The Yooks and Zooks were those two warring tribes in Dr. Seuss's The Butter Battle Book. The Yooks ate their bread with the butter-side up. The Zooks preferred theirs butter-side down. (Assholes.) This caused a serious rift not unlike many of our own in the fully dimensional world. And while we haven't quite reached Seussian apocalypse, we are divided Americans in almost every way. By political affiliation. By race and gender. By class and religion. By Sanjaya and matters as frivolous as breakfast food. As much as we claim to crave consensus (hey, we even let our Supreme Court elect us a uniter!), our default setting seems to be "schism." We want different things, we pursue different paths, we act as a bundle of separate confederacies, coalescing around our narrow passions and sniping at the other clans dotting our cultural war zone. We can't consolidate behind a shared interest 99 times out of 100!

...Except when it comes to those gadgets.

We LOVE gadgets. Love, double love gadgets. And I mean everyone. There was, like, one guy in the past thirty years who didn't like gadgets, and that was the Unabomber. Everyone else: very much on board with gadgets. If Radio Shack launched a candidate and sponsored his support with gift certificates, electoral results would look downright North Korean. Gadgets are for everyone, because everyone has his or her gadgetrical niche (technical term).

Our love doesn't have to come from a place of know how or technical expertise. That's the point. We don't know a thing! But we like pretending that we do. And we like machines -- however simple, however complicated -- that smooth over our mistakes. Gadgets are suited for the deficient. And for everything! What do you like to do? Fish? Golf? Garden? Bowl? Cook? Ski? Knit? Drive? Sleep? Breathe? There's a gadget out there waiting to find you. There are a thousand gadgets out there waiting to find you.

There are two or three magazines dedicated just to your hobby's gadgets. There are Web sites debating those gadget's merits. There are 1800 used ones on eBay right now, just waiting.

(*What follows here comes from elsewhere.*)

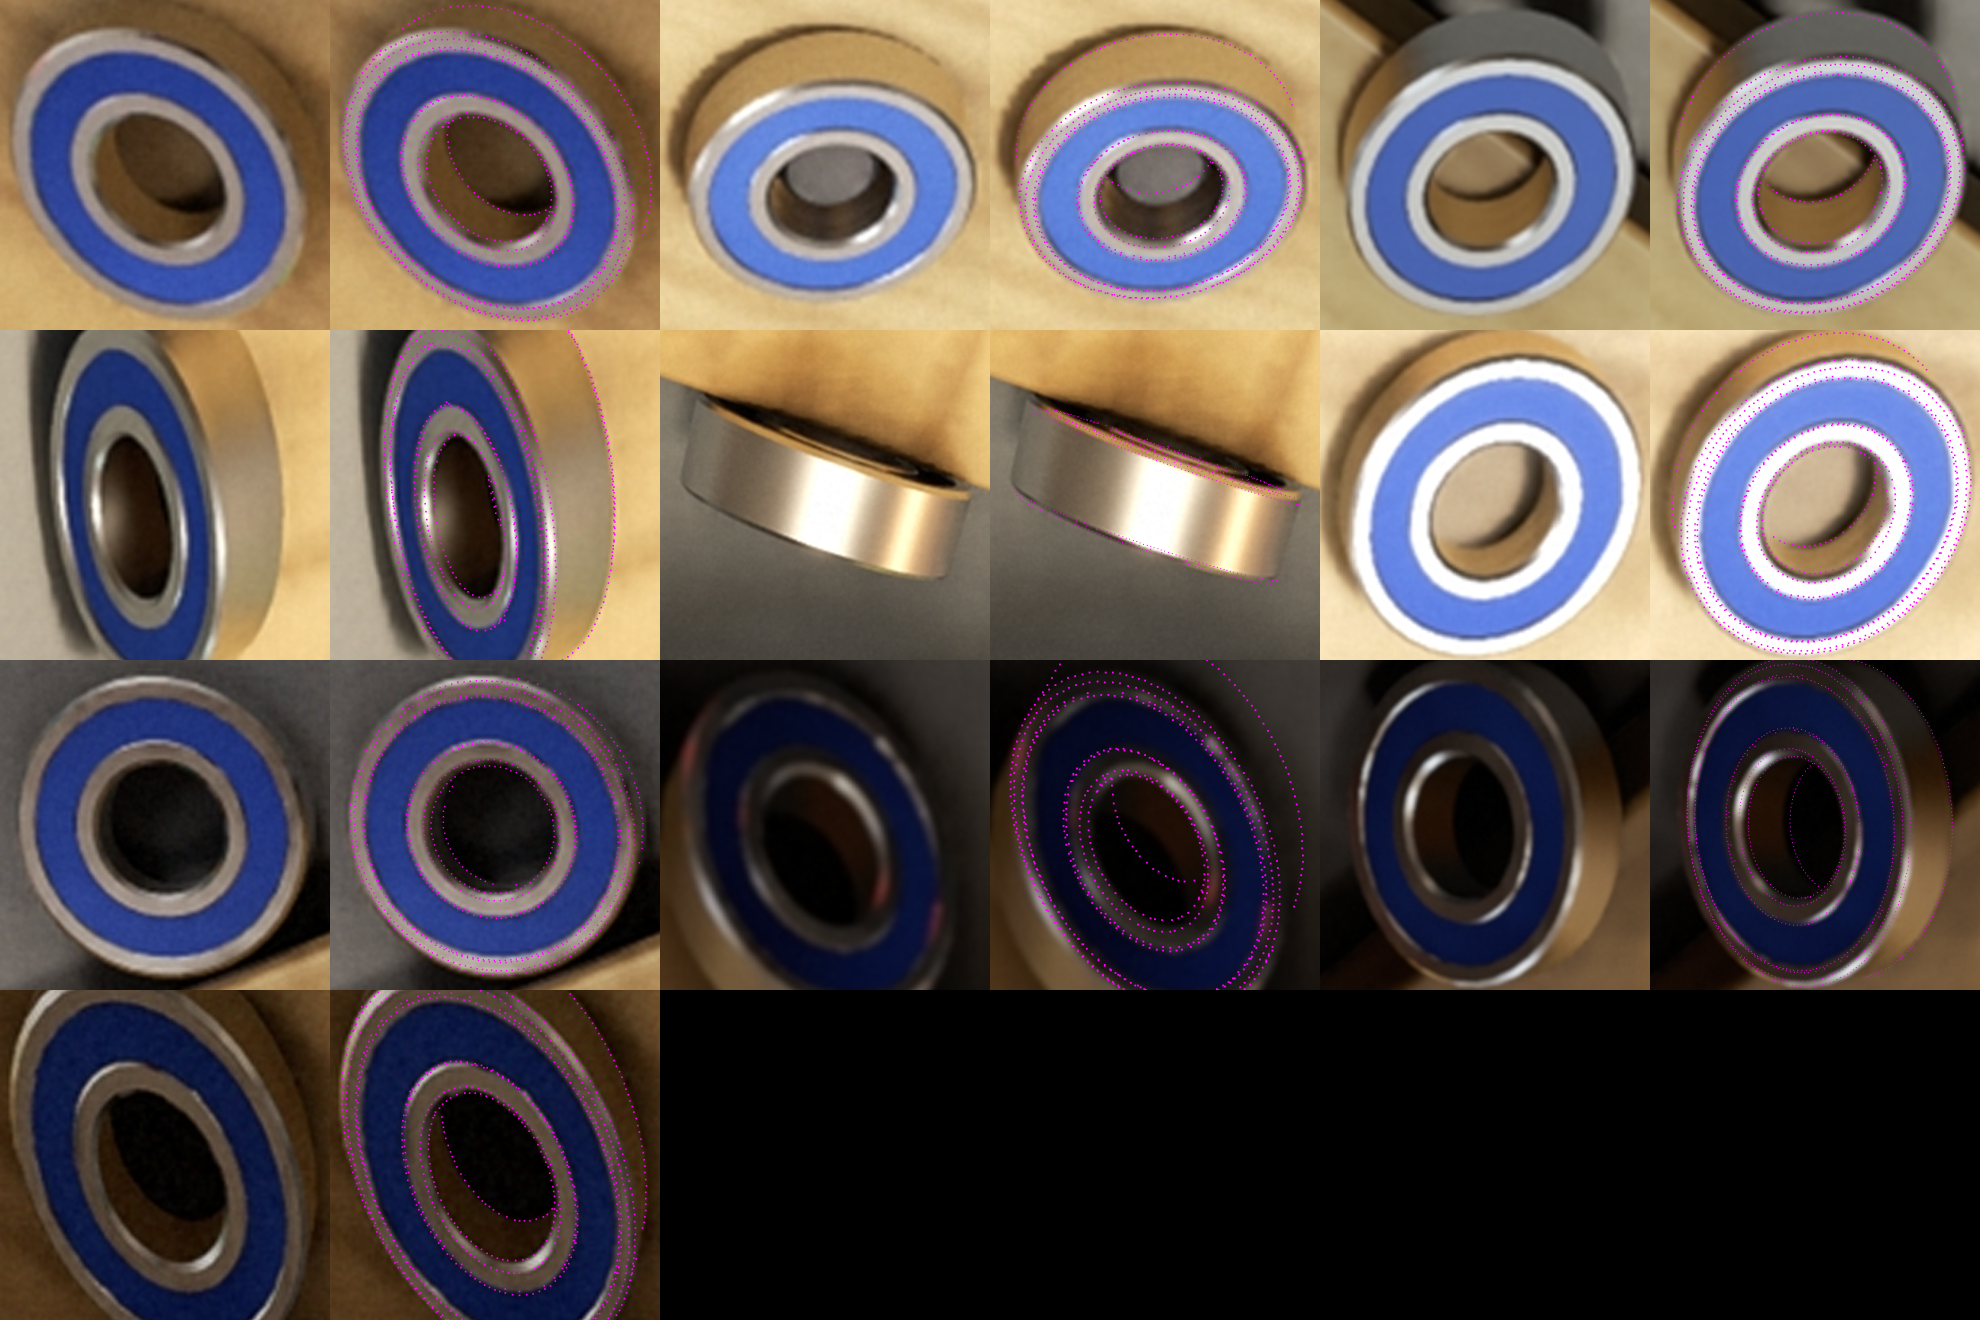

So as I was saying... there's a problem. Gadgets: not always so great. In fact: gadgets are decidedly un-great. For one thing, they're expensive. They also consume a ton of energy -- not just the world's but our own personal reserves. They wind up costing us at least as much time as they save. They break. Oh, and they enable our obsessive multi-tasking, which serves to truncate our attention spans and our real lives. And they're almost instantly obsolete. Did I say they complicate our lives? If we were handed Occam's razor in 2008, we'd probably add eight blades and a motor, make the damn thing run real-time NASDAQ updates and tell us when our water is boiled.

Yep, gadgets are addictive and debilitating. Crackberrying would be funnier if our national obsession with gadgetry began and ended with handheld communication devices.

And that brings me to... Why do we love these little bringers of misery? They're fun. We like playing. We like them because they're status symbols. We like to brag and covet. We like that gadgets afford us the opportunity to indulge two of our greatest pleasures: regression and obsession. We get to be children--socially acceptable children allowed in First Class without anyone sighing. We get to fixate on something unworthy of our focus. What's new? What's it cost? Who has it? How does it work? Does he have one? Does it come in black? Can I thinker here? Will it work there?

Ah, come on, you know it's you. Gadgets speak to our inclinations in ways we'd rather they didn't. Those LCD screens shed more than a single kind of light. On the one hand, they reveal the precious American desire to want to do something (anything) better/faster/more efficiently/more mobile-ly than before. This is not a bad thing. It is striving. It is ambition. It is the pursuit of excellence. It is good.

This might also be construed as the symptom of an illness that has settled into our soul, restlessness writ large. Our choices and behavior do not provide nourishment we need, and we don't want to look at the big picture. So we are thus preoccupied with the small. (Have I gone on too long! I'm writing this on a new gadget! I can't help myself!)

We can't perfect our lives and our world is far from it, but we can perfect the perfect PDA. Or nose hair trimmer. Or card shuffler (note to self: time to get one of those). And when we buy and show off and then lose interest, we'll only be down a few bucks. It's not like we won't purchase a new distraction. Tomorrow.

If you agree, tell me.

Find more on www.Laermer.com And buy the book, which is filled with ways to avoid gadgets: www.Yeahwhatever.com Book is titled 2011: Trendspotting.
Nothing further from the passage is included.